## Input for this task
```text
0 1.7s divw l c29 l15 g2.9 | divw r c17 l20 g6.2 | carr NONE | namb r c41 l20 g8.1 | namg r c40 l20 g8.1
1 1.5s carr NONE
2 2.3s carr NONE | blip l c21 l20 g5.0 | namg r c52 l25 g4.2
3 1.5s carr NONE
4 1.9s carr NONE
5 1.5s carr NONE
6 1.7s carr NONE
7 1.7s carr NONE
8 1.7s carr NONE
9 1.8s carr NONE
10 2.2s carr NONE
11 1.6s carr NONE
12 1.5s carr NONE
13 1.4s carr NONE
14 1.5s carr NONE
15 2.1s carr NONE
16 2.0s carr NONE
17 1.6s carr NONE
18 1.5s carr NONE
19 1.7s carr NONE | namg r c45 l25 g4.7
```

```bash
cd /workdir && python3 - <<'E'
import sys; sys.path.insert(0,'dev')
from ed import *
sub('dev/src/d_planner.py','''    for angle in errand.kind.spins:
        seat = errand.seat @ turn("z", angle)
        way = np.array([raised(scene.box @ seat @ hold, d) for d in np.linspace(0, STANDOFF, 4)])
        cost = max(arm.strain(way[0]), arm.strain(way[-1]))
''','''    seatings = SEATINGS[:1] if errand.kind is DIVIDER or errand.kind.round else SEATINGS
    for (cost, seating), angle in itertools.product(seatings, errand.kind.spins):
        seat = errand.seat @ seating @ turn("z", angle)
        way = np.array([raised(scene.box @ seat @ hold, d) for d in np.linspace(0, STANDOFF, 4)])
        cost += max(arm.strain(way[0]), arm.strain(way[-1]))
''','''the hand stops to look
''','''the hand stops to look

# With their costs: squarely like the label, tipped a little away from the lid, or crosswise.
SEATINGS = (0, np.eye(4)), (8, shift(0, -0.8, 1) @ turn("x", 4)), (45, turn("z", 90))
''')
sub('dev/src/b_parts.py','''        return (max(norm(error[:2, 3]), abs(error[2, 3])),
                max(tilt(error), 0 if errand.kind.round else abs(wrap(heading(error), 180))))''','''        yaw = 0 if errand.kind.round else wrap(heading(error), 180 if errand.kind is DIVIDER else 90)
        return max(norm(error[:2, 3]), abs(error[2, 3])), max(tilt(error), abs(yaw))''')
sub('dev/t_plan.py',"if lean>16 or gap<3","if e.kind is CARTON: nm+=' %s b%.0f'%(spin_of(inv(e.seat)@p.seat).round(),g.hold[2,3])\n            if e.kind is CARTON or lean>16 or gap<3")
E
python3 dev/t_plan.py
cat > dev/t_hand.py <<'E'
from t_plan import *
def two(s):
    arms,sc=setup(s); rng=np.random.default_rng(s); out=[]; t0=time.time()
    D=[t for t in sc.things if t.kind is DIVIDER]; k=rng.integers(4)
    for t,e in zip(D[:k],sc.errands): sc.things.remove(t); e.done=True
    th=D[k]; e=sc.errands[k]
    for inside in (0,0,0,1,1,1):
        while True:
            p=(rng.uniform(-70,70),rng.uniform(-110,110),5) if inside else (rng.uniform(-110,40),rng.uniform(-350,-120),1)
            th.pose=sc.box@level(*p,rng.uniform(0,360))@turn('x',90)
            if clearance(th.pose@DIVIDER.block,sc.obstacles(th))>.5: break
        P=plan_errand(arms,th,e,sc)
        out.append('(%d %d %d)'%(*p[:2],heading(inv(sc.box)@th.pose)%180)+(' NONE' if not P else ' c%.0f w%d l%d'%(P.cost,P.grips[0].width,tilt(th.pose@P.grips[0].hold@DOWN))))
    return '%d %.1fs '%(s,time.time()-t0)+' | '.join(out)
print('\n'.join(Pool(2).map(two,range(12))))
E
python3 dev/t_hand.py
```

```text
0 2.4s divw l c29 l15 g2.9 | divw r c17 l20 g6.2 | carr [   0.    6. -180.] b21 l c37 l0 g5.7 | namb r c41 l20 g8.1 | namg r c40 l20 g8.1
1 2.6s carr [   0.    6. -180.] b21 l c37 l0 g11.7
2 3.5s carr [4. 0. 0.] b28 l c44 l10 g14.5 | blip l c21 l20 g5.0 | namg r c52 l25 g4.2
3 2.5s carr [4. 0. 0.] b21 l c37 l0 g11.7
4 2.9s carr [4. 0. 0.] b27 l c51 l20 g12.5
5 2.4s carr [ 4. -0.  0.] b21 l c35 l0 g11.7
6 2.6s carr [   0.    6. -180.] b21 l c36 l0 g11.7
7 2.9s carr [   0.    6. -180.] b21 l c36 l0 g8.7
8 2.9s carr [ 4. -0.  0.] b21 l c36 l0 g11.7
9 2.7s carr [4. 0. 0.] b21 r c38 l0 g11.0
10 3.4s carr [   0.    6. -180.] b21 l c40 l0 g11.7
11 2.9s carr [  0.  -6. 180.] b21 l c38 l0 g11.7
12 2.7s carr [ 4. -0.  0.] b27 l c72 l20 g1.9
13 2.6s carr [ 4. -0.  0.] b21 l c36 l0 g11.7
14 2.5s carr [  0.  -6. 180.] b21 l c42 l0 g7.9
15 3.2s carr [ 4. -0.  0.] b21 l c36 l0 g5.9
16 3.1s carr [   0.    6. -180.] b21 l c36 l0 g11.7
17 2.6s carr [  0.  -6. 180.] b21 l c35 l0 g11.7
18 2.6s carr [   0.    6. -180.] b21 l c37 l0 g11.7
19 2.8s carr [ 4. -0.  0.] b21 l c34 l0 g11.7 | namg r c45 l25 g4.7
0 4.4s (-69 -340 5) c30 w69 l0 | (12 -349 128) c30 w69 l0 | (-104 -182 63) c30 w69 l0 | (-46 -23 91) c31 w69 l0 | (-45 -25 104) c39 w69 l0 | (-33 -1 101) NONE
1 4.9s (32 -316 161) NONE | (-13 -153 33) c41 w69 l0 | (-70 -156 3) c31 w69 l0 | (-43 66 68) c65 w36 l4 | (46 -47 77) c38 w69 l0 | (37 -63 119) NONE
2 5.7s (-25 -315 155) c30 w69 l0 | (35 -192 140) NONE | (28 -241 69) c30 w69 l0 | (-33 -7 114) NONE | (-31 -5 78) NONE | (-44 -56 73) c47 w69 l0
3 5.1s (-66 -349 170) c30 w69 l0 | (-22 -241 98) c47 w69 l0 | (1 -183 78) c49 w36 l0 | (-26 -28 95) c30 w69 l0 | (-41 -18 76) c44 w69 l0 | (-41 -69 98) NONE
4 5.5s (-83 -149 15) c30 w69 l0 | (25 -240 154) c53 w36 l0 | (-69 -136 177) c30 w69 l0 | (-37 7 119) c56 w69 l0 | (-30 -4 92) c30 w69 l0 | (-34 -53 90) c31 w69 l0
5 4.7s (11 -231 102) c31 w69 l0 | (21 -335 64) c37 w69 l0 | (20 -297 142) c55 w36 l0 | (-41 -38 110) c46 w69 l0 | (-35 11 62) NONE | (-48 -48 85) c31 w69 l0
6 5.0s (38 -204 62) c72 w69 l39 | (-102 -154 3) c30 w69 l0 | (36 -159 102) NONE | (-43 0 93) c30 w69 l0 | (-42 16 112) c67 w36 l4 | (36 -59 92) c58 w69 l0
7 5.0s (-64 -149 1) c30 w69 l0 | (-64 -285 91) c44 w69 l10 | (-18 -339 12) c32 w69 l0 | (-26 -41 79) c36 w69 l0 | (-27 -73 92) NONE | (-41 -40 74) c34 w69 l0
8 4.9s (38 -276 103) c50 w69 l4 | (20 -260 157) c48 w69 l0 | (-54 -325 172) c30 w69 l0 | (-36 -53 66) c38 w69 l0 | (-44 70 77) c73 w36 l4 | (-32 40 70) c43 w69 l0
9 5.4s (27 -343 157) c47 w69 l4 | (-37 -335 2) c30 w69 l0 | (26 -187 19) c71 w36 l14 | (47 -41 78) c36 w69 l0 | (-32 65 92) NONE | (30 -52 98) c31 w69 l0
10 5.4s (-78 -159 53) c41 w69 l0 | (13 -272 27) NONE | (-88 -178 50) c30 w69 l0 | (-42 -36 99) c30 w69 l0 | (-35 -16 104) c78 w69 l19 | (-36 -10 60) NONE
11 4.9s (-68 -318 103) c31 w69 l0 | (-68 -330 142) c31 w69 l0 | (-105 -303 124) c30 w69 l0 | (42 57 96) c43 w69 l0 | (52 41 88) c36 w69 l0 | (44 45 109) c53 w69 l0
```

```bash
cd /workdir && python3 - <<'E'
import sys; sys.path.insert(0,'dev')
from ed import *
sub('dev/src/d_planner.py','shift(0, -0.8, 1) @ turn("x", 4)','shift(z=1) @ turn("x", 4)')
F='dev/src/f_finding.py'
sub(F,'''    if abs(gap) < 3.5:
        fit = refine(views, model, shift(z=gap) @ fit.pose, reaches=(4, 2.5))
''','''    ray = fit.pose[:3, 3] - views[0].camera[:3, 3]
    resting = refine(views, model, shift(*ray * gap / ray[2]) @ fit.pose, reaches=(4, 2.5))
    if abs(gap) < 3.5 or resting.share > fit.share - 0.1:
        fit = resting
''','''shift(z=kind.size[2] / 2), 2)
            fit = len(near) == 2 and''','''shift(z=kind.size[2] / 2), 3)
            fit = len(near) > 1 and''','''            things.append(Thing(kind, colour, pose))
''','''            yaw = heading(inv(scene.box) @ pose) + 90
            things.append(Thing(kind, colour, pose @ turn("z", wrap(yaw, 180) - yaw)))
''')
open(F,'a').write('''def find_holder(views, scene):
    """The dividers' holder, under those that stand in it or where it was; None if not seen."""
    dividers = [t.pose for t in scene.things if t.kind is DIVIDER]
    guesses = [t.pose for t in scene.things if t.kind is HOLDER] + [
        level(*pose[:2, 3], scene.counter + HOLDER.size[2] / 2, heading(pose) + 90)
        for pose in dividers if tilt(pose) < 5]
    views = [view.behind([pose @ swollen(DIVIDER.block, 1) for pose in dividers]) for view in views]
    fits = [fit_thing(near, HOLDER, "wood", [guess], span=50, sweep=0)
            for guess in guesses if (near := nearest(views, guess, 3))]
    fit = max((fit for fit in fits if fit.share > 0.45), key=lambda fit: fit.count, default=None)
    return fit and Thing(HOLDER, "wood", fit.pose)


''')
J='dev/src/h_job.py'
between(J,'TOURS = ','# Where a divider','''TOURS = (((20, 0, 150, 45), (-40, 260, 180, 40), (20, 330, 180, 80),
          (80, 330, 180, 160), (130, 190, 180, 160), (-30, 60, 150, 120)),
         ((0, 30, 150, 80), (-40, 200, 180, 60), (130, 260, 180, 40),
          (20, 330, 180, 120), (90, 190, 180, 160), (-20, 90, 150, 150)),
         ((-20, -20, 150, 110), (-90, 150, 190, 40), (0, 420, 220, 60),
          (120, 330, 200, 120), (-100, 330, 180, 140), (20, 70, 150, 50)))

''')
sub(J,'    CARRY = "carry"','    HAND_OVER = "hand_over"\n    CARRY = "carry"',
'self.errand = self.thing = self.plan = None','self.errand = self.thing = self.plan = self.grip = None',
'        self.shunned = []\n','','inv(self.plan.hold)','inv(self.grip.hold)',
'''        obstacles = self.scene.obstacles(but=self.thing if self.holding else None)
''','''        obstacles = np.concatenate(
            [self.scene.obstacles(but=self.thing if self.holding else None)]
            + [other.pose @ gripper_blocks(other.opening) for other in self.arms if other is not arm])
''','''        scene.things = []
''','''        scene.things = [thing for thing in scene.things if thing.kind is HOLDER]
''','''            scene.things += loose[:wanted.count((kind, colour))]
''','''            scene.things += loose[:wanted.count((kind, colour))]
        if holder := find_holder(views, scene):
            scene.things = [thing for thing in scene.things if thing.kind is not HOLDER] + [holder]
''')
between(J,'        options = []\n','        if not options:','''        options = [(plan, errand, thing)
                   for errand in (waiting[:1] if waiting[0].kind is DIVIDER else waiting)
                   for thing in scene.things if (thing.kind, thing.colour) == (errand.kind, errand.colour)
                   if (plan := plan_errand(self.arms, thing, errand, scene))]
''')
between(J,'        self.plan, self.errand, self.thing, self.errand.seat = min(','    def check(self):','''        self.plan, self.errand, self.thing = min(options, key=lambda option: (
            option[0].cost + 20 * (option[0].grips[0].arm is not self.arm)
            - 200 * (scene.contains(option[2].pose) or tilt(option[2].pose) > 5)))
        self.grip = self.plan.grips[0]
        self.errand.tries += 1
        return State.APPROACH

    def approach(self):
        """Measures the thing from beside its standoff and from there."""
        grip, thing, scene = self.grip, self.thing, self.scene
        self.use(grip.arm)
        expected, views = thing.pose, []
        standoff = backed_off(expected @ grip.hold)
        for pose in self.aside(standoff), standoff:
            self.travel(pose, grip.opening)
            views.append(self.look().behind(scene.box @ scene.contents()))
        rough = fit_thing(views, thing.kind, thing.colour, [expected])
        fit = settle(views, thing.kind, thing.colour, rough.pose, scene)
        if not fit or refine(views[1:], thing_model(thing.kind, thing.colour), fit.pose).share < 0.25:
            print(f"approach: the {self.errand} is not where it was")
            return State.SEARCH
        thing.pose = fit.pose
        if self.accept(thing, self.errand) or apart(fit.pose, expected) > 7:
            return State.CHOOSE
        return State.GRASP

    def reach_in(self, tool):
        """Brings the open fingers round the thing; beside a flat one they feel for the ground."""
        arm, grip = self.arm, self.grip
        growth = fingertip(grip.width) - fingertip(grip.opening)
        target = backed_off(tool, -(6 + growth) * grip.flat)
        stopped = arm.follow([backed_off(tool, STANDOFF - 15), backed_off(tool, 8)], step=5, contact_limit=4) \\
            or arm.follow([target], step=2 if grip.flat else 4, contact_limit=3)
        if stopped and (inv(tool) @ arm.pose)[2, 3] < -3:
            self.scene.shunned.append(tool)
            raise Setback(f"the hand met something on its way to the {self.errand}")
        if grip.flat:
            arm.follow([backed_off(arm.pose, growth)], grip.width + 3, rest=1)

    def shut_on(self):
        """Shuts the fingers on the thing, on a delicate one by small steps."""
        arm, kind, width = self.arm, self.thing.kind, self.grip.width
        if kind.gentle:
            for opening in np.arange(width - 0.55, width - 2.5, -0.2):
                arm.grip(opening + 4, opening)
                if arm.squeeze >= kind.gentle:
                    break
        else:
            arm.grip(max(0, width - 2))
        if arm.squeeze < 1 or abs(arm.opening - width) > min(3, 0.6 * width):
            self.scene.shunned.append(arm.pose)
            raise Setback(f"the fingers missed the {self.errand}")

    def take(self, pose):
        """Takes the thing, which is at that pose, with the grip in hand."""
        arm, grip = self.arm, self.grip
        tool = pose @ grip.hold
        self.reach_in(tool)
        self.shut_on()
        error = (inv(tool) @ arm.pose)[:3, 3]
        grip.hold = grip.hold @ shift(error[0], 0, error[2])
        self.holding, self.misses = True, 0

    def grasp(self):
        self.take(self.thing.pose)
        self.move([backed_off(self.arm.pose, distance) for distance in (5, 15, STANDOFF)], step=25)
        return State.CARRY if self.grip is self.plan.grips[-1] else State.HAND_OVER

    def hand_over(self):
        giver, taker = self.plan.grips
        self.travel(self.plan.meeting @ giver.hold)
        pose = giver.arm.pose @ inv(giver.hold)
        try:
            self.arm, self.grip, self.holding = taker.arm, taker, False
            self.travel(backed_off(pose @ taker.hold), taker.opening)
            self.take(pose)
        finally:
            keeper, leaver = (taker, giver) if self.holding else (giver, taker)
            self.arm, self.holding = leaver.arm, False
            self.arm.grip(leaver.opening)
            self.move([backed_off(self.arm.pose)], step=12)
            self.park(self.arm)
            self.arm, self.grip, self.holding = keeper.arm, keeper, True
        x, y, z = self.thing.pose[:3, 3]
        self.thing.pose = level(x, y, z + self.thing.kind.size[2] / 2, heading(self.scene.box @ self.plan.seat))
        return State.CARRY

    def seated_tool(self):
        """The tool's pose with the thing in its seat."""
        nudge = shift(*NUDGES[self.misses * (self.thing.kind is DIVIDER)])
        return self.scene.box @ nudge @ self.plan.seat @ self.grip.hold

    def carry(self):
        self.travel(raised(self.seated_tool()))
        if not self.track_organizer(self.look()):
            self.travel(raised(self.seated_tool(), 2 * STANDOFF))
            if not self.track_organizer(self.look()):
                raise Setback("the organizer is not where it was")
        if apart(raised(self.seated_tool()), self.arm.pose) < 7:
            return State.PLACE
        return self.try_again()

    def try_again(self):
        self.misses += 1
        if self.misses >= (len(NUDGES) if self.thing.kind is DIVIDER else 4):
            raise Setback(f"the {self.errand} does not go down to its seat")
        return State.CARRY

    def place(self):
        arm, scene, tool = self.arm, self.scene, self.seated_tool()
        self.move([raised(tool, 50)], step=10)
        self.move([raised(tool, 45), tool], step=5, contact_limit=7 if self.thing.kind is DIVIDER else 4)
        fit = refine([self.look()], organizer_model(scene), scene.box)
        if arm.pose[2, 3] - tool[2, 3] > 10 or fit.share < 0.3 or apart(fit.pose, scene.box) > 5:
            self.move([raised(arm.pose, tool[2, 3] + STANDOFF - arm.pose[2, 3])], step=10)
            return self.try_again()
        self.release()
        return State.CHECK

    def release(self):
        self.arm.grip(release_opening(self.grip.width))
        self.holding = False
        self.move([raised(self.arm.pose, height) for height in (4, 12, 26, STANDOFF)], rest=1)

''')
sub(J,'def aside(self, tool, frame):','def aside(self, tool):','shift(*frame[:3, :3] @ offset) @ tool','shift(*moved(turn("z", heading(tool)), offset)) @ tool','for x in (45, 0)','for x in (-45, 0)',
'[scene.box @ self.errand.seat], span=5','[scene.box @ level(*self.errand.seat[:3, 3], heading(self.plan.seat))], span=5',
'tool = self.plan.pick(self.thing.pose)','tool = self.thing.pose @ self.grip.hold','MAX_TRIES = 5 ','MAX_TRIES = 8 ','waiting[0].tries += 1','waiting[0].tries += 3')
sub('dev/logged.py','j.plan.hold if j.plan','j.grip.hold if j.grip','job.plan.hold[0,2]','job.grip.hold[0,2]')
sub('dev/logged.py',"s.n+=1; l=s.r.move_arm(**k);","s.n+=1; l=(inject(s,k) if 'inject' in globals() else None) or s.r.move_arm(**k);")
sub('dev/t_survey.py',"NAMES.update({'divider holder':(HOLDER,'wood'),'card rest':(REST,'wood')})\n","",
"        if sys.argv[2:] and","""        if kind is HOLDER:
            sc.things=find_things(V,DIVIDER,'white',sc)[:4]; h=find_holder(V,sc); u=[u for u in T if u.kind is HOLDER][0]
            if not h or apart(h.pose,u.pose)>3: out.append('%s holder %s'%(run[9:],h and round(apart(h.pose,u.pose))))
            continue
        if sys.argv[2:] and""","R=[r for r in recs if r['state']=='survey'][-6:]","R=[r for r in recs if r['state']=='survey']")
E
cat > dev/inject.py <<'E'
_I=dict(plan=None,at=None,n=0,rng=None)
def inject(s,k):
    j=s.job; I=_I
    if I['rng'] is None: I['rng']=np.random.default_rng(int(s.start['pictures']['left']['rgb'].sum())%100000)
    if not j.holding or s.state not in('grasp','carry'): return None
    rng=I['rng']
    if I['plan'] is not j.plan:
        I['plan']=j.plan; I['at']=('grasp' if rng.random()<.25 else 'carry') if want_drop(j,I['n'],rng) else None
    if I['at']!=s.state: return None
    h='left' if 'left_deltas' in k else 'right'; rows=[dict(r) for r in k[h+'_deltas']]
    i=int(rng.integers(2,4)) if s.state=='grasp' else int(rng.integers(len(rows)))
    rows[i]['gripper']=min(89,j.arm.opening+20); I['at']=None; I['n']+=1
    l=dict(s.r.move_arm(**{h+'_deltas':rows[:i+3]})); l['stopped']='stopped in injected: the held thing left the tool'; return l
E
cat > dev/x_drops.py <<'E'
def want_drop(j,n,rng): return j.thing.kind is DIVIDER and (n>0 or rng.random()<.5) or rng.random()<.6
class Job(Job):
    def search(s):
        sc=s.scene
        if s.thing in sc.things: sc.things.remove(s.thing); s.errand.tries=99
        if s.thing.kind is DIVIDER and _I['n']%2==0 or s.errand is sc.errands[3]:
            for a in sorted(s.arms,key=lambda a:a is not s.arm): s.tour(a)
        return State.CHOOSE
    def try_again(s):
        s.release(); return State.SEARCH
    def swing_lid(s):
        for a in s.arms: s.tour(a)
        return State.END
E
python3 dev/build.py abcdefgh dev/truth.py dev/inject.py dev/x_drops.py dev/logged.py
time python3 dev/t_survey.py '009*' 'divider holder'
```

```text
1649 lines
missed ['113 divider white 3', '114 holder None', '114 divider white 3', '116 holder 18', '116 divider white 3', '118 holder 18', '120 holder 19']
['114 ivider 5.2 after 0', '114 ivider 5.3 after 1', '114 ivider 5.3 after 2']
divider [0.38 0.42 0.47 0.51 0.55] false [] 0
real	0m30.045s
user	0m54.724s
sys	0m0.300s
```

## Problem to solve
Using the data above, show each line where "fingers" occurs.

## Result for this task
        """Brings the open fingers round the thing; beside a flat one they feel for the ground."""
        """Shuts the fingers on the thing, on a delicate one by small steps."""
            raise Setback(f"the fingers missed the {self.errand}")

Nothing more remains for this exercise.